[Distutils] building with static dependencies

Sridhar Ratnakumar sridharr at activestate.com
Fri Apr 30 21:36:52 CEST 2010

On 2010-04-30, at 5:58 AM, Chris Withers wrote:

> Sridhar Ratnakumar wrote:
>> Similar to "STATICDEPS=True python setup.py bdist_egg" in lxml?
> If that lets me build and egg that I can then shove onto another box of the same OS and install with easy_install without installing any other dependencies, then yes, sure :-)

Only lxml is aware of the STATICDEPS environment variable (see buildliblxml.py) and builds dependencies with static linking accordingly. AFAIK, no other package does this .. though I imagine someone can work on one of the following:

  1. [PEP] Infrastructure to automatically build dependencies with shared or static linking
  2. A cross-platform Macports/Portage like system to build 'external' dependencies for Python packages (Enthought may have something similar to this, as they have .egg for non-Python packages)
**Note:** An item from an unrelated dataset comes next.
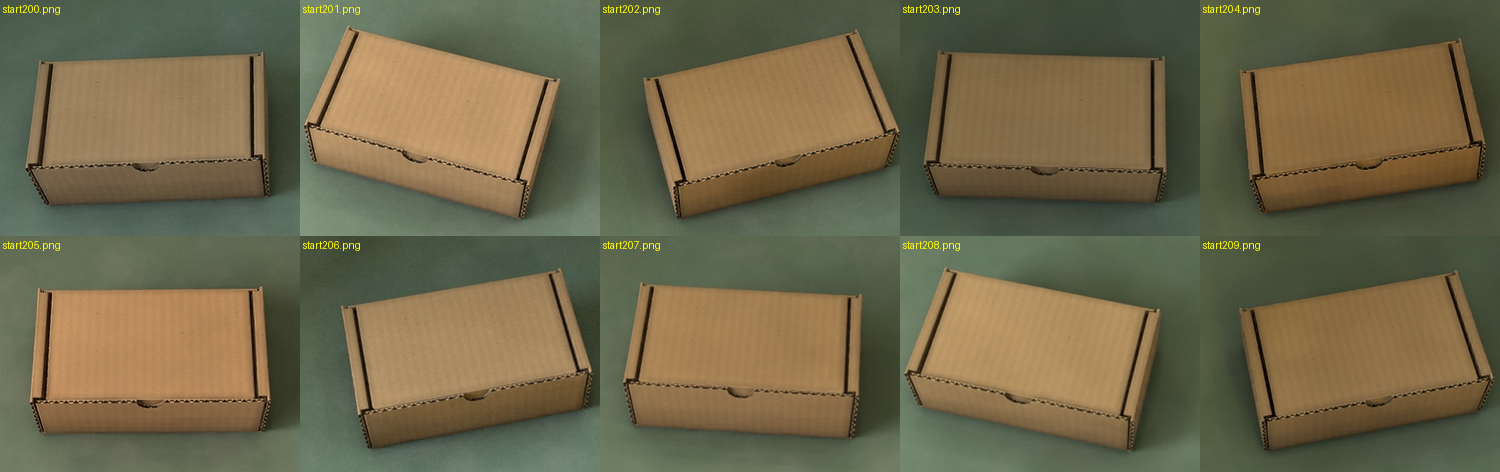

>> and build atlas yourself on linux. 
> Is there really no simpler way than following the huge and convolute process described here:
> http://www.scipy.org/Installing_SciPy/Linux#head-eecf834fad12bf7a625752528547588a93f8263c

Yes, no other simpler documented process that I know of. The ActiveState PyPM repository does come with scipy/numpy linked with the ATLAS libraries (except Windows 64-bit which apparently does not work with ATLAS yet; and perhaps requires MKL). You will need the non-free Business Edition subscription to access these modules.  Like virtualenv, you can install these modules on any virtualenv ("pypm -E /tmp/myvenv install scipy numpy") and any Linux/Windows/Mac machine. http://www.activestate.com/business_solutions/compare/ (Try it with the free 'pil' package, if you are interested)

>> In both cases, setup.cfg has to be modified to point to these ATLAS libraries. ATLAS will be statically linked.
> ...which is why I guess you can't rely on the operating system supplied ATLAS libraries if you want them to be statically linked?
>> To statically link libgfortran: on Mac, take a look at the libgfotran.a copying hack in pavement.py (scipy trunk); on Linux, I haven't yet figured out a way to reliably link libgfortran statically to numpy.]]
> We're on Windows, Linux and maybe Mac...

Recently I figured out that to link with libgfortran (GPL) on Linux, you have to use GCC 4.3 or later, rebuild ATLAS with it and use the -static-libgfortran flag to the gfortran compiler.